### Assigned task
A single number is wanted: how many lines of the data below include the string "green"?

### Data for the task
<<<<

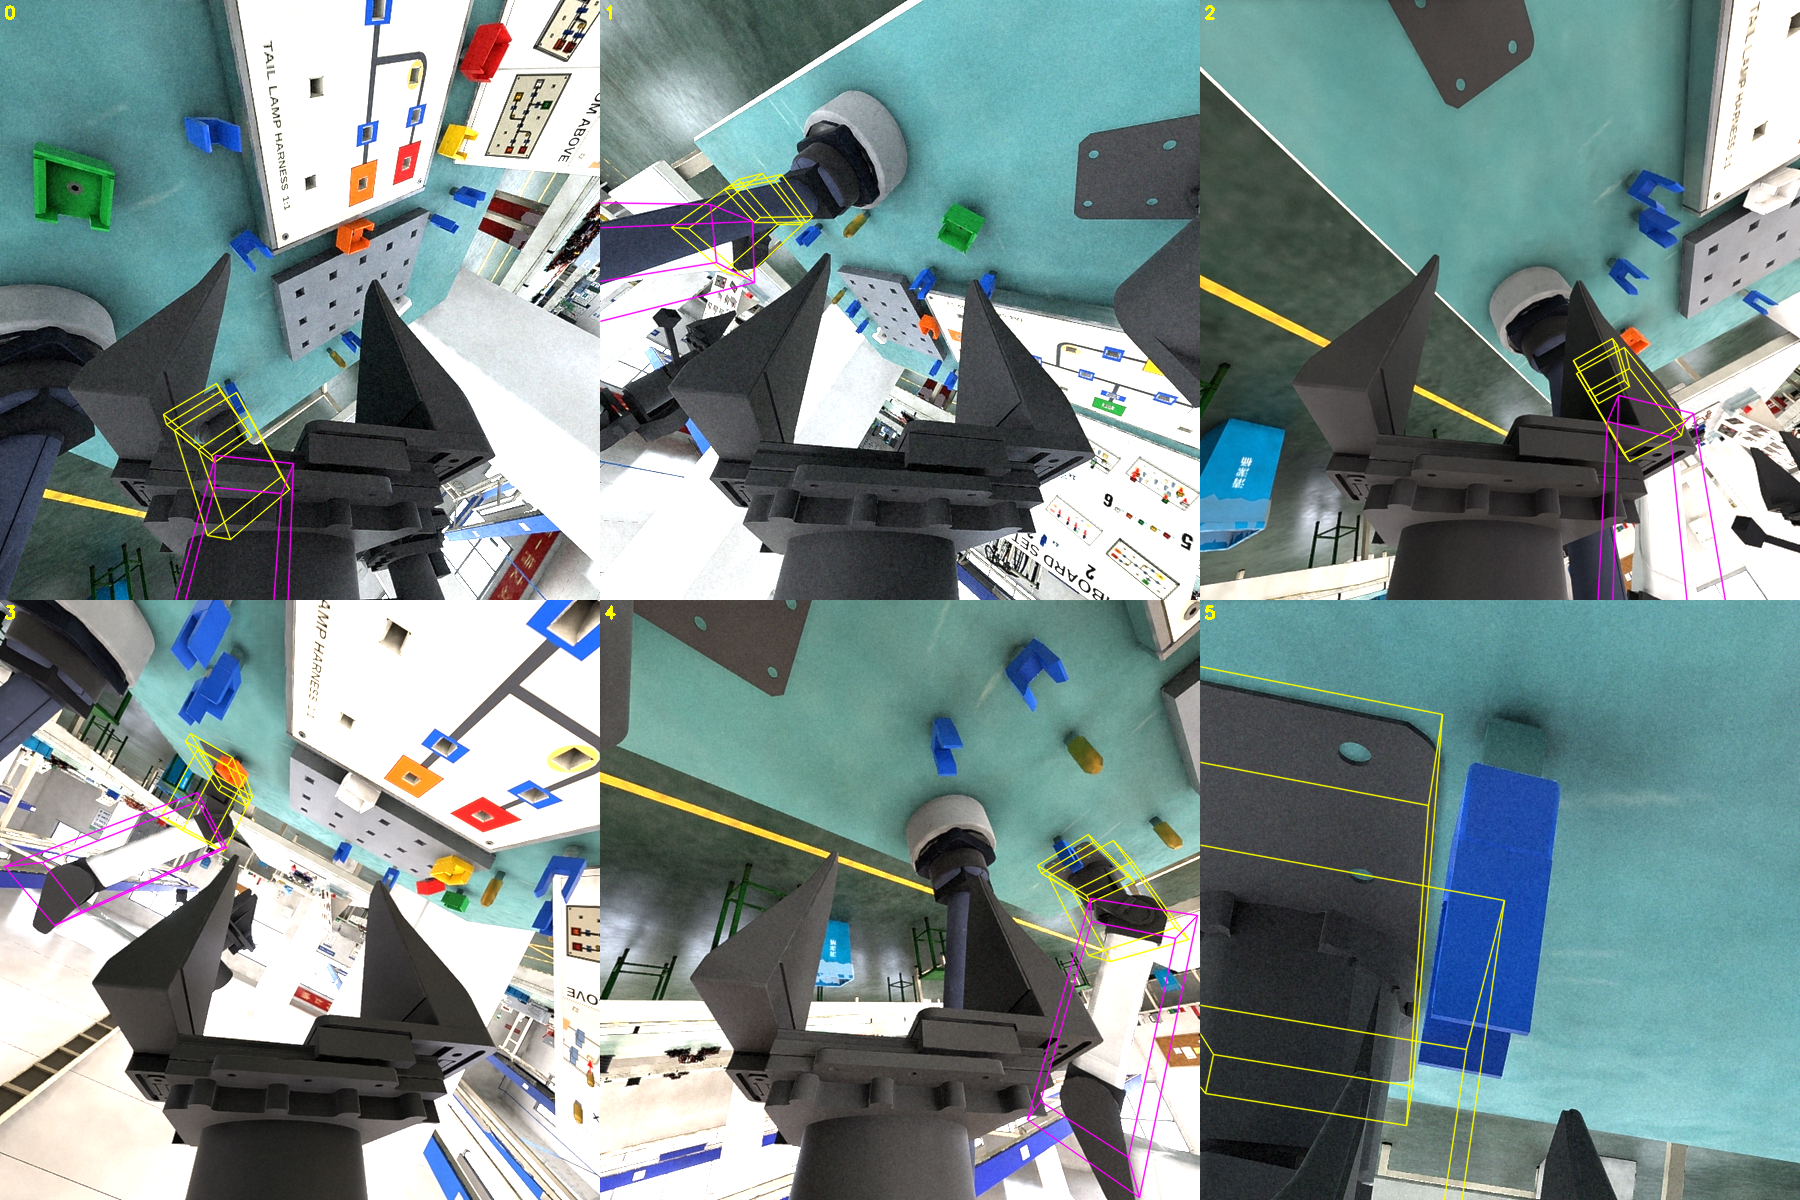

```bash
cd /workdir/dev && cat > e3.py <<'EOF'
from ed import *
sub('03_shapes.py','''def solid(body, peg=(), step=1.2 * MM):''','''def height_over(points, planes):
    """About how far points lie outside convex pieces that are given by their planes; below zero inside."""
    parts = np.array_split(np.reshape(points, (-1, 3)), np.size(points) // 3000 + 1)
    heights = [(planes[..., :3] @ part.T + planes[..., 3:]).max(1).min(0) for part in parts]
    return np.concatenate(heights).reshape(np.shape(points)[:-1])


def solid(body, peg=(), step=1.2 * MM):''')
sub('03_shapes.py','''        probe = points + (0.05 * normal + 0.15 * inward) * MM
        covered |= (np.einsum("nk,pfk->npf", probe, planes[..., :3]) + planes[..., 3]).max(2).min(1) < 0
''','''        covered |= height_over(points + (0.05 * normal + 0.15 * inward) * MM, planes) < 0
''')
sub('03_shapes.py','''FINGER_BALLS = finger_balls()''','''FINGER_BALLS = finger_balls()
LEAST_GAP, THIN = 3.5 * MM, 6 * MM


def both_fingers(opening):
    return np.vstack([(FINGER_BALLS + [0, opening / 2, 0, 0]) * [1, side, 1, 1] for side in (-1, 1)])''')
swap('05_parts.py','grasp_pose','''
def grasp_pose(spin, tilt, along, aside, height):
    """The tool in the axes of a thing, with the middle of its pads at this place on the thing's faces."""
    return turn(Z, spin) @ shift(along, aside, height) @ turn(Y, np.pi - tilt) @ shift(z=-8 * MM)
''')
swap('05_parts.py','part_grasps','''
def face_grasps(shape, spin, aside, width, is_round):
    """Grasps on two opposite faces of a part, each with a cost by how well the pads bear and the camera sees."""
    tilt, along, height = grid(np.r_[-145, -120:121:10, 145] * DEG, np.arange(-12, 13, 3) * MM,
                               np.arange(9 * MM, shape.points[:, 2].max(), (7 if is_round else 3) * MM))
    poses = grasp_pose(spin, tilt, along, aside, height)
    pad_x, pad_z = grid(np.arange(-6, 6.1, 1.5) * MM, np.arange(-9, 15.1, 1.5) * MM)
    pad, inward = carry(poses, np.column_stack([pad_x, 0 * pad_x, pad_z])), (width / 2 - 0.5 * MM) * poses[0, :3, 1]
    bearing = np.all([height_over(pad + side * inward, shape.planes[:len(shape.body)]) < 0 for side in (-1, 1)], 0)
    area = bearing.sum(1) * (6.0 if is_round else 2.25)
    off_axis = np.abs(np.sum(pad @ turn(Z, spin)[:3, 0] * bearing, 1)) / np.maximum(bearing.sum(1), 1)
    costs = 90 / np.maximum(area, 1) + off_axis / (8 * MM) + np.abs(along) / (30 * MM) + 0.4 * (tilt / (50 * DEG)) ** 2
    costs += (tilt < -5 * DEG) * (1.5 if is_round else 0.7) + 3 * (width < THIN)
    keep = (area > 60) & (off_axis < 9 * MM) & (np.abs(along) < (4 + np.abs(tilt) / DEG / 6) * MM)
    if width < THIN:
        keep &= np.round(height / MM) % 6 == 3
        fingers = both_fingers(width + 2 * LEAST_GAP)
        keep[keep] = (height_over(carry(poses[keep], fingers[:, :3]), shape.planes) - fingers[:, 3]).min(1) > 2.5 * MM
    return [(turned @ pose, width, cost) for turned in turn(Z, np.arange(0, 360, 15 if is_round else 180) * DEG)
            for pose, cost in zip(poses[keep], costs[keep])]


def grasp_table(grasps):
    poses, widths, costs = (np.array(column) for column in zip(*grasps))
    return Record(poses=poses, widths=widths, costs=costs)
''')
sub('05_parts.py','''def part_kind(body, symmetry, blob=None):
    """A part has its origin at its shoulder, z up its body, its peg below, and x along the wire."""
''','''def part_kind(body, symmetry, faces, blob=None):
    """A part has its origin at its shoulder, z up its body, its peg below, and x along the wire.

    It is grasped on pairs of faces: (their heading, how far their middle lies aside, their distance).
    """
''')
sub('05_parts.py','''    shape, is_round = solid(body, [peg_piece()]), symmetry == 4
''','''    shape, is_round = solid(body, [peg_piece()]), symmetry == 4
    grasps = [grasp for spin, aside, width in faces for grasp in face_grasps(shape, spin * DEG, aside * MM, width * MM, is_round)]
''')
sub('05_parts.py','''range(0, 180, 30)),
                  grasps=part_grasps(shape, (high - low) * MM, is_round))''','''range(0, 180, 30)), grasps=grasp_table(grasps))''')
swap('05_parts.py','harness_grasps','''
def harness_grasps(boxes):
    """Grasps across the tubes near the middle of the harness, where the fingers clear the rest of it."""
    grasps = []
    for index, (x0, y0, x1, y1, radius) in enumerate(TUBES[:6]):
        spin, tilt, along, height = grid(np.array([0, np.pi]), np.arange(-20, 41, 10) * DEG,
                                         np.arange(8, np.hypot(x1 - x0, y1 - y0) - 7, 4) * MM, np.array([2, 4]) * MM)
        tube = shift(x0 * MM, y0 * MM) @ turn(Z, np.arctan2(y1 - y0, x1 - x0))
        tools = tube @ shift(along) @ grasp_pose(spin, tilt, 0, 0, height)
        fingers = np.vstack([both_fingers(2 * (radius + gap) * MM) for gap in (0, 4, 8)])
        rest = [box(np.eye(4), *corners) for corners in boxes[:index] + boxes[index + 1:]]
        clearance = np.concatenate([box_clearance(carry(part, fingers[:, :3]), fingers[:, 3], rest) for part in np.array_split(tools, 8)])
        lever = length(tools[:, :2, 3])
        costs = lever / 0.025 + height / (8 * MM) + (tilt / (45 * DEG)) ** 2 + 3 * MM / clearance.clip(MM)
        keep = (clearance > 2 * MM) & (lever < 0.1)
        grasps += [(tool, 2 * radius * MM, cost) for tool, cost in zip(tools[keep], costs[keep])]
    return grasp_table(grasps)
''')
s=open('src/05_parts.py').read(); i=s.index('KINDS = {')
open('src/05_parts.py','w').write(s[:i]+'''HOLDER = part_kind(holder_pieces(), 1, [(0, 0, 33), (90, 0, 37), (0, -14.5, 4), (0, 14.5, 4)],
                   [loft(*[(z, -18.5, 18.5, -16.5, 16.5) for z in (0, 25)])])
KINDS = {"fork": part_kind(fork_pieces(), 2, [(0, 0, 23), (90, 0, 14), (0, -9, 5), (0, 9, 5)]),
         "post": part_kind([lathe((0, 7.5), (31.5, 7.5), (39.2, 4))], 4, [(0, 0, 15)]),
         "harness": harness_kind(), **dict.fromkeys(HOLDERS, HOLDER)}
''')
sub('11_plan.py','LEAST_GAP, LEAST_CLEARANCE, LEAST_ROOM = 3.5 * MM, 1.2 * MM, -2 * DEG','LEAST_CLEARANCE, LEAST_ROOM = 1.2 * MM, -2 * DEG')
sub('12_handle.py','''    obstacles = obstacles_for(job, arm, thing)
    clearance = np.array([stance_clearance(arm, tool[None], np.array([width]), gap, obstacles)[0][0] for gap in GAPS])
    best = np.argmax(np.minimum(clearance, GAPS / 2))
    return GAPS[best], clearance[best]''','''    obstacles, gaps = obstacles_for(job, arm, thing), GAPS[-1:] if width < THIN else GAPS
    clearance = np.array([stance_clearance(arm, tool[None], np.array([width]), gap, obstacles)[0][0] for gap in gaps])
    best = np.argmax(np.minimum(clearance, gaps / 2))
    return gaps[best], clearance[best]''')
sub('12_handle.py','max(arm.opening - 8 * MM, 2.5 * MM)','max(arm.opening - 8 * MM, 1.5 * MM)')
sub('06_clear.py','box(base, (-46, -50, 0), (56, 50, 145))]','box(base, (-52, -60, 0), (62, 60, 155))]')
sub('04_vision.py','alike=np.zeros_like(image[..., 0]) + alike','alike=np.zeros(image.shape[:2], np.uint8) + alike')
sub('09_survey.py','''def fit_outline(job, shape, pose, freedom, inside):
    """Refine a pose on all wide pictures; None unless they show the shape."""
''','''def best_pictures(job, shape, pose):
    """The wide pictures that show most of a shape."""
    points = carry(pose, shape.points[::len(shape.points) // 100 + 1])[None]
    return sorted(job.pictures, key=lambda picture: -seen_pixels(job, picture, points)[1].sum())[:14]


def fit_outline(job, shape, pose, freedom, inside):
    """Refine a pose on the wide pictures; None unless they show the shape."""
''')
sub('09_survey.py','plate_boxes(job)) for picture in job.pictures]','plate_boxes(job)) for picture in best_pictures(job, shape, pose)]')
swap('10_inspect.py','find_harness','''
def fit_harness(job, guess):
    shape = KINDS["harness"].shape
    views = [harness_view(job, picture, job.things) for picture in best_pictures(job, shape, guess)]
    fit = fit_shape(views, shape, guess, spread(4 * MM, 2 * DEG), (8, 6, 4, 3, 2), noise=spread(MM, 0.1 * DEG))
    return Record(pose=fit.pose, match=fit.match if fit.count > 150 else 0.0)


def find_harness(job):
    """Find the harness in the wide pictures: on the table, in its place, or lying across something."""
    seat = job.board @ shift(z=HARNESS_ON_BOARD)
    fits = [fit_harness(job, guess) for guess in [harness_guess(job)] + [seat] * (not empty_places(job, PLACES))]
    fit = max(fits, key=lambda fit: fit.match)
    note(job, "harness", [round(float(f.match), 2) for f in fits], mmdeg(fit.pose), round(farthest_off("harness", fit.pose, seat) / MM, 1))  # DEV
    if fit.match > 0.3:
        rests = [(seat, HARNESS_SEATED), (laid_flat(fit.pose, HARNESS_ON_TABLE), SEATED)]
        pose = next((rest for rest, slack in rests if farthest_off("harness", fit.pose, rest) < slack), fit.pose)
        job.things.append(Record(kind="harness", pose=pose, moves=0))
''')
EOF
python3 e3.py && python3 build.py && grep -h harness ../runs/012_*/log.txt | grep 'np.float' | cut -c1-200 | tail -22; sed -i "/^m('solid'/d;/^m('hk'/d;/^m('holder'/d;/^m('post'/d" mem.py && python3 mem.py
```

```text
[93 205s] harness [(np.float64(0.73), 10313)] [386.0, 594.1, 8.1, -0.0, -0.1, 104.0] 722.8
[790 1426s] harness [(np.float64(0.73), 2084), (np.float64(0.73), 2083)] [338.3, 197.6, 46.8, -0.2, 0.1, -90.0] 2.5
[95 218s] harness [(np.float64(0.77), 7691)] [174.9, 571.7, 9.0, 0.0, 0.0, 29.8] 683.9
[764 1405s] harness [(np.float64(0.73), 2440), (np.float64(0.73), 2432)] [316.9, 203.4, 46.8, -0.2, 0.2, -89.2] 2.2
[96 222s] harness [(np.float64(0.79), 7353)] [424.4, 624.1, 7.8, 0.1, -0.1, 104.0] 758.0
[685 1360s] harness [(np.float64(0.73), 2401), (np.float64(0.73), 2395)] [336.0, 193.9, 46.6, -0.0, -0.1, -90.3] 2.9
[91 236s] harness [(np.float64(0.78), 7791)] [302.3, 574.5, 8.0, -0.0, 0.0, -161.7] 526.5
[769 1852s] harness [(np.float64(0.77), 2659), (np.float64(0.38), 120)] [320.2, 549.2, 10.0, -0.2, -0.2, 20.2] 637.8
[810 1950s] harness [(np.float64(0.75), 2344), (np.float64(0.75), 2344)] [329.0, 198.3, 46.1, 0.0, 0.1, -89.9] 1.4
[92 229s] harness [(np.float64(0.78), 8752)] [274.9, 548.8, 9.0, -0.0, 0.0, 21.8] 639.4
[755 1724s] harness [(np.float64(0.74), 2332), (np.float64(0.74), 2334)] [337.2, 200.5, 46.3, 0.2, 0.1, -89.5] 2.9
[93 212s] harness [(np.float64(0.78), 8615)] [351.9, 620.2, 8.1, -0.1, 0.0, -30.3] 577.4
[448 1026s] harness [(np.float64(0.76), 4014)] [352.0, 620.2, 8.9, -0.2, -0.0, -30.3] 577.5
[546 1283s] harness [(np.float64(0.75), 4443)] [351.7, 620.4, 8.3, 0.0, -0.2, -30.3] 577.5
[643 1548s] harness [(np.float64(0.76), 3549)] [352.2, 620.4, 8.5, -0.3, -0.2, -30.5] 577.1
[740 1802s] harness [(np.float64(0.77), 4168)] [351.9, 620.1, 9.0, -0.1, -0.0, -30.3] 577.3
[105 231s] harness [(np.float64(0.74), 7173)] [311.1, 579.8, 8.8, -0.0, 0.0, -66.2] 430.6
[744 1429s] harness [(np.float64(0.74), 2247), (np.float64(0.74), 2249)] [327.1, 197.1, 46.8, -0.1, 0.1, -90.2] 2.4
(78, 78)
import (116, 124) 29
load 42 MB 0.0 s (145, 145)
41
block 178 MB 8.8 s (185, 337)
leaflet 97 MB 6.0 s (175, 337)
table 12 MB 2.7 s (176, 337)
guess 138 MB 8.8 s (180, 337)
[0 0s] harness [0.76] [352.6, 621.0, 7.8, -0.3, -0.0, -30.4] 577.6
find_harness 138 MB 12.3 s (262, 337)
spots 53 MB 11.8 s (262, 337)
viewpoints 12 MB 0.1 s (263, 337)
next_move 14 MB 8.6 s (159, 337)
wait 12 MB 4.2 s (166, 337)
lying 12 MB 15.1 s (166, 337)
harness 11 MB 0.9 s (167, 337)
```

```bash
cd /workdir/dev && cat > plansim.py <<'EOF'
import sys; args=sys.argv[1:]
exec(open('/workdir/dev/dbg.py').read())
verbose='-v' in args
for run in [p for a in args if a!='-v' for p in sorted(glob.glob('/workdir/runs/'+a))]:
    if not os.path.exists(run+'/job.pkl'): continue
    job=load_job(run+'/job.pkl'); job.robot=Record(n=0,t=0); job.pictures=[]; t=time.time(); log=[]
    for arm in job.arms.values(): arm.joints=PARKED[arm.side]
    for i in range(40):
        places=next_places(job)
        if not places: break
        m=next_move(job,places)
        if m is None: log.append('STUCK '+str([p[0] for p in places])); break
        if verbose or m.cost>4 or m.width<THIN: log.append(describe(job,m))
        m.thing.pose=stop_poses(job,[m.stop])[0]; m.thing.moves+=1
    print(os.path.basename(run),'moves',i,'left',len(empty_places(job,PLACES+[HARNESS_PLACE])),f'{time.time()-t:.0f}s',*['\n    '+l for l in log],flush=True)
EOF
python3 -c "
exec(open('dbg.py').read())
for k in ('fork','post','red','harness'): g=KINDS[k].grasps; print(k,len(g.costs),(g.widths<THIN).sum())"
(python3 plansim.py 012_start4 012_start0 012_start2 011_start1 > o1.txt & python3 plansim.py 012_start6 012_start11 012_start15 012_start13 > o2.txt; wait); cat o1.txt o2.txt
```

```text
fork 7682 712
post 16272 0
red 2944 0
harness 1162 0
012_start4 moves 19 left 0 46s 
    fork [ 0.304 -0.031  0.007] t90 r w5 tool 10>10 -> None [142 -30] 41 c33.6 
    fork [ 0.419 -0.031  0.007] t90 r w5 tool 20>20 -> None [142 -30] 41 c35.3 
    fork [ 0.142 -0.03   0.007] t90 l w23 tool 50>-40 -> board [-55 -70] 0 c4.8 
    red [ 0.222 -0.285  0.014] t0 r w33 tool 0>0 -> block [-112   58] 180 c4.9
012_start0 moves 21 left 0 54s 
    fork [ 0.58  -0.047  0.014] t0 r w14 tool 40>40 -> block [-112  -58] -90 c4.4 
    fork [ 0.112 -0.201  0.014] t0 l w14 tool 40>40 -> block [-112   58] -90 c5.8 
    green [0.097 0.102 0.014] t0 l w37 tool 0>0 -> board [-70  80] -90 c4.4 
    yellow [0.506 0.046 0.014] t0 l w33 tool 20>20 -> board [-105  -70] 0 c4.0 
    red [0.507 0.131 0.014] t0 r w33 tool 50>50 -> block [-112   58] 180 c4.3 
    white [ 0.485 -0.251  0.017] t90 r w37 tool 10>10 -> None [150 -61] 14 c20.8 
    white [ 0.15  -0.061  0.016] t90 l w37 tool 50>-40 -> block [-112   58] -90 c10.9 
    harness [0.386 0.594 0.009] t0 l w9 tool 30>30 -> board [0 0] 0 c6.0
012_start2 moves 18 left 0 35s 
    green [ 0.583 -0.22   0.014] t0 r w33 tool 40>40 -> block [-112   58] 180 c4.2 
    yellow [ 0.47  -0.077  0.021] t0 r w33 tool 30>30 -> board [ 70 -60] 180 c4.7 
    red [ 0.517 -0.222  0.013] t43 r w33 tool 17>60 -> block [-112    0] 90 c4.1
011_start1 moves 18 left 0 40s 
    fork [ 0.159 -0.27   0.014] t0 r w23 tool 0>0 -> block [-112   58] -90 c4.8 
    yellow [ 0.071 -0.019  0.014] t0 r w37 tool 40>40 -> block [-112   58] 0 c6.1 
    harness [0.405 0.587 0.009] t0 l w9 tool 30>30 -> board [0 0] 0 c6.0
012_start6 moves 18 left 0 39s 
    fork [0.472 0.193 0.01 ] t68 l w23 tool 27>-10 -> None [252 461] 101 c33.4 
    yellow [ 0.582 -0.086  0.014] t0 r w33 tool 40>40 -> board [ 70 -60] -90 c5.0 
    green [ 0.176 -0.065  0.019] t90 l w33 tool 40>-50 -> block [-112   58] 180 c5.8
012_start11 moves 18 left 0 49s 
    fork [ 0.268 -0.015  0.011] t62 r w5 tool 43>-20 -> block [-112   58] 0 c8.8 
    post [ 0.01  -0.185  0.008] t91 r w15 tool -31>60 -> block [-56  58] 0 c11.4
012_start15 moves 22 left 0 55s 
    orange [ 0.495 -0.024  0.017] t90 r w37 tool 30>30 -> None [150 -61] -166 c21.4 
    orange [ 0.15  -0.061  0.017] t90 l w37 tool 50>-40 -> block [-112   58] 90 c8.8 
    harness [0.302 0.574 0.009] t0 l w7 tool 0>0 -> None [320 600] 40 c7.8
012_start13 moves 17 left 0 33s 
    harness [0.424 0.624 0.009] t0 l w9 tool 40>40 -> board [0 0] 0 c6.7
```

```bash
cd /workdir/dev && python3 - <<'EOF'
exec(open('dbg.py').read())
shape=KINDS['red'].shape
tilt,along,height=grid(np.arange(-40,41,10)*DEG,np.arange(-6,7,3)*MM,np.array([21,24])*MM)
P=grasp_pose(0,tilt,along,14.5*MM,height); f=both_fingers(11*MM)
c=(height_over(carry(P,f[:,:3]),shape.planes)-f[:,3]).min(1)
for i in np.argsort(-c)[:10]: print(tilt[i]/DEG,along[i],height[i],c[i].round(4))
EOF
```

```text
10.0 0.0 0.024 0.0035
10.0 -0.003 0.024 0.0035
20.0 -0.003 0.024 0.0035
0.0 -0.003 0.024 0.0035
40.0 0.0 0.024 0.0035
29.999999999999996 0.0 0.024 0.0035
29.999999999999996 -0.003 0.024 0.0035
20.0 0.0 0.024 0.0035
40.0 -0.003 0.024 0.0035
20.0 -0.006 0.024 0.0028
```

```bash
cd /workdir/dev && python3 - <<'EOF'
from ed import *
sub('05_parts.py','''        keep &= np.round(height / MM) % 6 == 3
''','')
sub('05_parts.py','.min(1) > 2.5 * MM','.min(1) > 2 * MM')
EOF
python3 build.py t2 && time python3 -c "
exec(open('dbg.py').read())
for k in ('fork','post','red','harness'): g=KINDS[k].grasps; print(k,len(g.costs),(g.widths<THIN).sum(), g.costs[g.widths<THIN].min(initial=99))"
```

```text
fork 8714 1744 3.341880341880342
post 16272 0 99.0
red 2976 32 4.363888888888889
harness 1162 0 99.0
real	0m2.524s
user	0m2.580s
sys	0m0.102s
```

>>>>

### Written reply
3